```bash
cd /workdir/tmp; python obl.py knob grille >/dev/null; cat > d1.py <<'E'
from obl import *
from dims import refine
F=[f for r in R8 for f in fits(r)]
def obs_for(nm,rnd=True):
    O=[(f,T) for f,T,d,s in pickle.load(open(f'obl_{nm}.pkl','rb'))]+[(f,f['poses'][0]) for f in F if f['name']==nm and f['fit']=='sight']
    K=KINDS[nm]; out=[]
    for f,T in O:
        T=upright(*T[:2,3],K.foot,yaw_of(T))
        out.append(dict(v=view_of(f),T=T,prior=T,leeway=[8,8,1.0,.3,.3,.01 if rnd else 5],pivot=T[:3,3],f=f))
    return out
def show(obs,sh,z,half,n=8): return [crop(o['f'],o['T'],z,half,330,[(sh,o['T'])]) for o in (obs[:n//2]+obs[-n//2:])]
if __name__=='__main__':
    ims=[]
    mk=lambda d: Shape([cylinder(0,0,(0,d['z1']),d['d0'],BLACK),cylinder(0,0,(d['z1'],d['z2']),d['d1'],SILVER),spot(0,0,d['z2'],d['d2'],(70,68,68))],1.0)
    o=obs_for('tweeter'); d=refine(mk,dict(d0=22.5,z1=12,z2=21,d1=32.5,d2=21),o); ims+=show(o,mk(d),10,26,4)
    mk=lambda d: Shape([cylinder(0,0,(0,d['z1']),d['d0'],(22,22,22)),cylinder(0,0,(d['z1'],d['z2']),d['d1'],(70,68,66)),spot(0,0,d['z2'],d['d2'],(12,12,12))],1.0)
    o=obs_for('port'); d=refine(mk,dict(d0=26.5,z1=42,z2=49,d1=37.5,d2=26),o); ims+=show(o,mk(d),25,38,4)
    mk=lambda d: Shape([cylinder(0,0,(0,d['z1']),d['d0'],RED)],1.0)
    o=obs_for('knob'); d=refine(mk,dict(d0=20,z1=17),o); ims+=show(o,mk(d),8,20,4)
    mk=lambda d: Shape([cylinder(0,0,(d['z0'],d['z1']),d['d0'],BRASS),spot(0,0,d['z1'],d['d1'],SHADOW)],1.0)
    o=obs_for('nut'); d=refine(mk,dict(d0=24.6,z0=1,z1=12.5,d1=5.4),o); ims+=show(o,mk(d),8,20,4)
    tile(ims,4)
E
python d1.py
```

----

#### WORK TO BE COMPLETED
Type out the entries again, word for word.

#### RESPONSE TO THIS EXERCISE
```bash
cd /workdir/tmp; python obl.py knob grille >/dev/null; cat > d1.py <<'E'
from obl import *
from dims import refine
F=[f for r in R8 for f in fits(r)]
def obs_for(nm,rnd=True):
    O=[(f,T) for f,T,d,s in pickle.load(open(f'obl_{nm}.pkl','rb'))]+[(f,f['poses'][0]) for f in F if f['name']==nm and f['fit']=='sight']
    K=KINDS[nm]; out=[]
    for f,T in O:
        T=upright(*T[:2,3],K.foot,yaw_of(T))
        out.append(dict(v=view_of(f),T=T,prior=T,leeway=[8,8,1.0,.3,.3,.01 if rnd else 5],pivot=T[:3,3],f=f))
    return out
def show(obs,sh,z,half,n=8): return [crop(o['f'],o['T'],z,half,330,[(sh,o['T'])]) for o in (obs[:n//2]+obs[-n//2:])]
if __name__=='__main__':
    ims=[]
    mk=lambda d: Shape([cylinder(0,0,(0,d['z1']),d['d0'],BLACK),cylinder(0,0,(d['z1'],d['z2']),d['d1'],SILVER),spot(0,0,d['z2'],d['d2'],(70,68,68))],1.0)
    o=obs_for('tweeter'); d=refine(mk,dict(d0=22.5,z1=12,z2=21,d1=32.5,d2=21),o); ims+=show(o,mk(d),10,26,4)
    mk=lambda d: Shape([cylinder(0,0,(0,d['z1']),d['d0'],(22,22,22)),cylinder(0,0,(d['z1'],d['z2']),d['d1'],(70,68,66)),spot(0,0,d['z2'],d['d2'],(12,12,12))],1.0)
    o=obs_for('port'); d=refine(mk,dict(d0=26.5,z1=42,z2=49,d1=37.5,d2=26),o); ims+=show(o,mk(d),25,38,4)
    mk=lambda d: Shape([cylinder(0,0,(0,d['z1']),d['d0'],RED)],1.0)
    o=obs_for('knob'); d=refine(mk,dict(d0=20,z1=17),o); ims+=show(o,mk(d),8,20,4)
    mk=lambda d: Shape([cylinder(0,0,(d['z0'],d['z1']),d['d0'],BRASS),spot(0,0,d['z1'],d['d1'],SHADOW)],1.0)
    o=obs_for('nut'); d=refine(mk,dict(d0=24.6,z0=1,z1=12.5,d1=5.4),o); ims+=show(o,mk(d),8,20,4)
    tile(ims,4)
E
python d1.py
```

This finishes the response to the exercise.